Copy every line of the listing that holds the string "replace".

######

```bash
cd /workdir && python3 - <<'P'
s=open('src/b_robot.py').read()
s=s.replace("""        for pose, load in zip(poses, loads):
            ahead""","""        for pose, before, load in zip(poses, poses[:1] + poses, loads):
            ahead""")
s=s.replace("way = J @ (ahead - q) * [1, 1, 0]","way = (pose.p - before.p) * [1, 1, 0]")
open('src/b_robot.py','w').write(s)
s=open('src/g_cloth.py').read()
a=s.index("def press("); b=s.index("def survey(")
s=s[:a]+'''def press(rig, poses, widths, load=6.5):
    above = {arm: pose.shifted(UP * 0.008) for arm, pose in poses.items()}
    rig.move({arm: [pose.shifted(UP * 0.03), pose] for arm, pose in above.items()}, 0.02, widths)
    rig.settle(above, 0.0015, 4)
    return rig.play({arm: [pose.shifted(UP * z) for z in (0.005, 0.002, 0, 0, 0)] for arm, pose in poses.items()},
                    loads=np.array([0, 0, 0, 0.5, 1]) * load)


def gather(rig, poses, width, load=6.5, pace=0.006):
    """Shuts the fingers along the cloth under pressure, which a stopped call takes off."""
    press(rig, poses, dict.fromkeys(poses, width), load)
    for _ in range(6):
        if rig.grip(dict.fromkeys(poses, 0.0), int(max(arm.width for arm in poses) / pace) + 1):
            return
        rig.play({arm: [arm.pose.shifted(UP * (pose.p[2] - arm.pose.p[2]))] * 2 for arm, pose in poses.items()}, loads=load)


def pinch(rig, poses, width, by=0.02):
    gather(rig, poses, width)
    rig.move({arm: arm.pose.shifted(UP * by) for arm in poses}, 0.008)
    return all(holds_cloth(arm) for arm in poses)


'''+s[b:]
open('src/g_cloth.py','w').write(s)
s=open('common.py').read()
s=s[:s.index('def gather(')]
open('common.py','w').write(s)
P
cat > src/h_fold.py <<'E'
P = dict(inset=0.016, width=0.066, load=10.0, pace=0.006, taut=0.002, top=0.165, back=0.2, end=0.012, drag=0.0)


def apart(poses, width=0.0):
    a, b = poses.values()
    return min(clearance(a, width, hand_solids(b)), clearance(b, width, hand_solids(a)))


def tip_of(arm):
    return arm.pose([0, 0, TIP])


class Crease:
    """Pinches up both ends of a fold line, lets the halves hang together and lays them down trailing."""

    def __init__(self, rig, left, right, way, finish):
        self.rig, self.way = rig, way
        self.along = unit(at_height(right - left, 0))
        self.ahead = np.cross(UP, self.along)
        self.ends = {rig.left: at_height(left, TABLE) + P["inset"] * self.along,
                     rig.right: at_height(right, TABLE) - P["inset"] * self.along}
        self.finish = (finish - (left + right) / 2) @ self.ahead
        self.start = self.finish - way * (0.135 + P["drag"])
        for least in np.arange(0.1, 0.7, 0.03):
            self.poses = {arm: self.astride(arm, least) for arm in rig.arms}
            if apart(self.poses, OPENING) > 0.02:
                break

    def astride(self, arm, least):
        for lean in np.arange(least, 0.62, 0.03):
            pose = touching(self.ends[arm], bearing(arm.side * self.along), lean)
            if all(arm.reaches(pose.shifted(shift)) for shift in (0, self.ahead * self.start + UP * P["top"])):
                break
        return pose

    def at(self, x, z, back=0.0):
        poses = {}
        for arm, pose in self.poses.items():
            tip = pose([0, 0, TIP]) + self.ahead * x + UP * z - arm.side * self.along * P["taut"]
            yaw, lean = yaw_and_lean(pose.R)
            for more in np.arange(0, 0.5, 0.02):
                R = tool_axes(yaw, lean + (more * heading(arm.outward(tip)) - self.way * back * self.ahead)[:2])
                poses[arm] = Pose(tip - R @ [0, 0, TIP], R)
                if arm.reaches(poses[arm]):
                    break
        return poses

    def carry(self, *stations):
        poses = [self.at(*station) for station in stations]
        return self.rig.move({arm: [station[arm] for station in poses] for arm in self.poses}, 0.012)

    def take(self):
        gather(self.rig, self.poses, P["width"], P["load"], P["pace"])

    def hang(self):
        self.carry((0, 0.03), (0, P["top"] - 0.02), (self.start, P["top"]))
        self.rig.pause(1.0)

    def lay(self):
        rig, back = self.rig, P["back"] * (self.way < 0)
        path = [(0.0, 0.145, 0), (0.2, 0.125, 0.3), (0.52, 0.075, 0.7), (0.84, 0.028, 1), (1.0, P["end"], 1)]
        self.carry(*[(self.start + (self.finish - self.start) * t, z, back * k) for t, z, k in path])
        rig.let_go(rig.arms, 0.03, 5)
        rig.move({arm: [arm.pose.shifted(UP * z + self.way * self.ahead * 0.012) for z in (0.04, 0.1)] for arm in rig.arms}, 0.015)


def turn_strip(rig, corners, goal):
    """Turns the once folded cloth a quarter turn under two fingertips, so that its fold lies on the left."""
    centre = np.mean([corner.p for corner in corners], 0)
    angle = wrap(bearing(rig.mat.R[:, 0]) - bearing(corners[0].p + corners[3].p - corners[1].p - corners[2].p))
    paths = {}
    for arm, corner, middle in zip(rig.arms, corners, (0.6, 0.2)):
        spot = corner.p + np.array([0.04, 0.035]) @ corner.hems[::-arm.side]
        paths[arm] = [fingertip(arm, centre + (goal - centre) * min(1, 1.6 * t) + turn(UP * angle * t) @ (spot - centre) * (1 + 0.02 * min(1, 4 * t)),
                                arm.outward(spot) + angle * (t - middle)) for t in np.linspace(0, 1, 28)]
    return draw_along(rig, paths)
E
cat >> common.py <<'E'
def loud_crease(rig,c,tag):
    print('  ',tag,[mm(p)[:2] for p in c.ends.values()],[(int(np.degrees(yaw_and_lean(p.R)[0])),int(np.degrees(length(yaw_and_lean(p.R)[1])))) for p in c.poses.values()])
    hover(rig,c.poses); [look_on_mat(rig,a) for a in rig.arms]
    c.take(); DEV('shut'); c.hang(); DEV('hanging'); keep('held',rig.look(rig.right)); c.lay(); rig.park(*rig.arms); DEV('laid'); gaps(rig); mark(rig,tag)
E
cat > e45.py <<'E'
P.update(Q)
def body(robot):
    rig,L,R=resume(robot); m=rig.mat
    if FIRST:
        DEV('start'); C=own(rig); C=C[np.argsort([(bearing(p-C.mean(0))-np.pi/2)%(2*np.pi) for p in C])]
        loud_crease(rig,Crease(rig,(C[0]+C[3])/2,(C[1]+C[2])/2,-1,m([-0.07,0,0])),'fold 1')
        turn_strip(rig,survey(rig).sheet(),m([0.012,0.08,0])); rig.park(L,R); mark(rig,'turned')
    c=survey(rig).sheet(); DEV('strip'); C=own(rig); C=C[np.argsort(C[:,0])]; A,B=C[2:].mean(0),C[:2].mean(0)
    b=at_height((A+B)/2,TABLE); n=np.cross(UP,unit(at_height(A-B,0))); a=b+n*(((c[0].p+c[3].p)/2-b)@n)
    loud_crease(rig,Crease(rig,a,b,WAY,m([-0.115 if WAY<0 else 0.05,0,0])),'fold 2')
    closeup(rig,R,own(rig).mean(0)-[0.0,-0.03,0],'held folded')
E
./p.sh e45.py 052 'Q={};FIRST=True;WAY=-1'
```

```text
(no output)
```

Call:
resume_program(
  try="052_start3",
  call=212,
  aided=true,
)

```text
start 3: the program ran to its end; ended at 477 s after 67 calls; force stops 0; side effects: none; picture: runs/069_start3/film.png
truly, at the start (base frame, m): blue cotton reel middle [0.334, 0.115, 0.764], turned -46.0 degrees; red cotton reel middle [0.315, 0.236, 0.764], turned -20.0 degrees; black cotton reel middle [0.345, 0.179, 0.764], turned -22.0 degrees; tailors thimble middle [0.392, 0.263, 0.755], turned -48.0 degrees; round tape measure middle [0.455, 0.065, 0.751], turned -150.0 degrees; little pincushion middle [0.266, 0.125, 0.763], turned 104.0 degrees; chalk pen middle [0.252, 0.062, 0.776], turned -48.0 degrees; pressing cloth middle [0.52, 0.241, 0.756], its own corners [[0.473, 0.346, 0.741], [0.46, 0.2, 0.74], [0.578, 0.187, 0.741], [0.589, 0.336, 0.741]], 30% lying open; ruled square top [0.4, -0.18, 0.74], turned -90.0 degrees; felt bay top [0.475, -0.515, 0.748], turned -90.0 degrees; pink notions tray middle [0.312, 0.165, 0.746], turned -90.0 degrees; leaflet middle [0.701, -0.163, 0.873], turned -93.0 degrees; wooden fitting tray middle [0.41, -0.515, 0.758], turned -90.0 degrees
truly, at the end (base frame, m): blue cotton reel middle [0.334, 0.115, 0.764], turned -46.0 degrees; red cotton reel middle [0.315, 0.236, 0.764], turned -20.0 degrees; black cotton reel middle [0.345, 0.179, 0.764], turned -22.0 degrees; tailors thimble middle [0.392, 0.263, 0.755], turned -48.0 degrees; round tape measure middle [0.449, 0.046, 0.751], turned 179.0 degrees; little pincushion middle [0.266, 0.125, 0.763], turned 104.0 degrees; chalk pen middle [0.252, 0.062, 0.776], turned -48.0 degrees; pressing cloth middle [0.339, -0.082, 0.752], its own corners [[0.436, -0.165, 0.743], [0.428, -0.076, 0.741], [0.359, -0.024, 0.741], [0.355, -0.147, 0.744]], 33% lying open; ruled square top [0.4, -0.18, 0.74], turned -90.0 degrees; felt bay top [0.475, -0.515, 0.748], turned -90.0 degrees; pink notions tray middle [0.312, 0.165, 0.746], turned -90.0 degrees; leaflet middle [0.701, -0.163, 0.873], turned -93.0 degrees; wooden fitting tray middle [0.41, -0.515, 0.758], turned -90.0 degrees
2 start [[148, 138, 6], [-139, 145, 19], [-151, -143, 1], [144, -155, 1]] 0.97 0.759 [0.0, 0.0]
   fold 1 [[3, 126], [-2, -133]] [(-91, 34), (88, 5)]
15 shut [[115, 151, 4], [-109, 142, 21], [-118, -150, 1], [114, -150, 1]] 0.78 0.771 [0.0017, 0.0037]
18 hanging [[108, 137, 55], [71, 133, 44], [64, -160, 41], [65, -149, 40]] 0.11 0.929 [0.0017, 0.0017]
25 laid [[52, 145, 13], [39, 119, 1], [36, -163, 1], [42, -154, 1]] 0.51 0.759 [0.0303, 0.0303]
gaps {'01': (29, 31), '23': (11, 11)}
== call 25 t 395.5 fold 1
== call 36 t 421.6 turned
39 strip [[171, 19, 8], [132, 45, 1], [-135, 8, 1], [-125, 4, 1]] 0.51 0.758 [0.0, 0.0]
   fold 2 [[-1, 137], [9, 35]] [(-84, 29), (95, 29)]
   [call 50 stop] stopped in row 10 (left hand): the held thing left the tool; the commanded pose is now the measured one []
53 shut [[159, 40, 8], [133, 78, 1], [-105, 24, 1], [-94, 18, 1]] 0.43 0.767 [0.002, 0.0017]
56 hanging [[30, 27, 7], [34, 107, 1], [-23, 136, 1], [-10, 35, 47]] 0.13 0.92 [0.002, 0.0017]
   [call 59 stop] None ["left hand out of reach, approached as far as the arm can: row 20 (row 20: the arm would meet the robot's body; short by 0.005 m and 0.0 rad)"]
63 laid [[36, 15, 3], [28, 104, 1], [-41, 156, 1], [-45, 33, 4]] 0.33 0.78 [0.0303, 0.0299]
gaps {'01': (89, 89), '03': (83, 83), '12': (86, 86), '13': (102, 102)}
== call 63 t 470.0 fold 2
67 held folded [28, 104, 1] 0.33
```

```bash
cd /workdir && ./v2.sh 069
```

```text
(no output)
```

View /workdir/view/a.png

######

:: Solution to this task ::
s=s.replace("""        for pose, load in zip(poses, loads):
s=s.replace("way = J @ (ahead - q) * [1, 1, 0]","way = (pose.p - before.p) * [1, 1, 0]")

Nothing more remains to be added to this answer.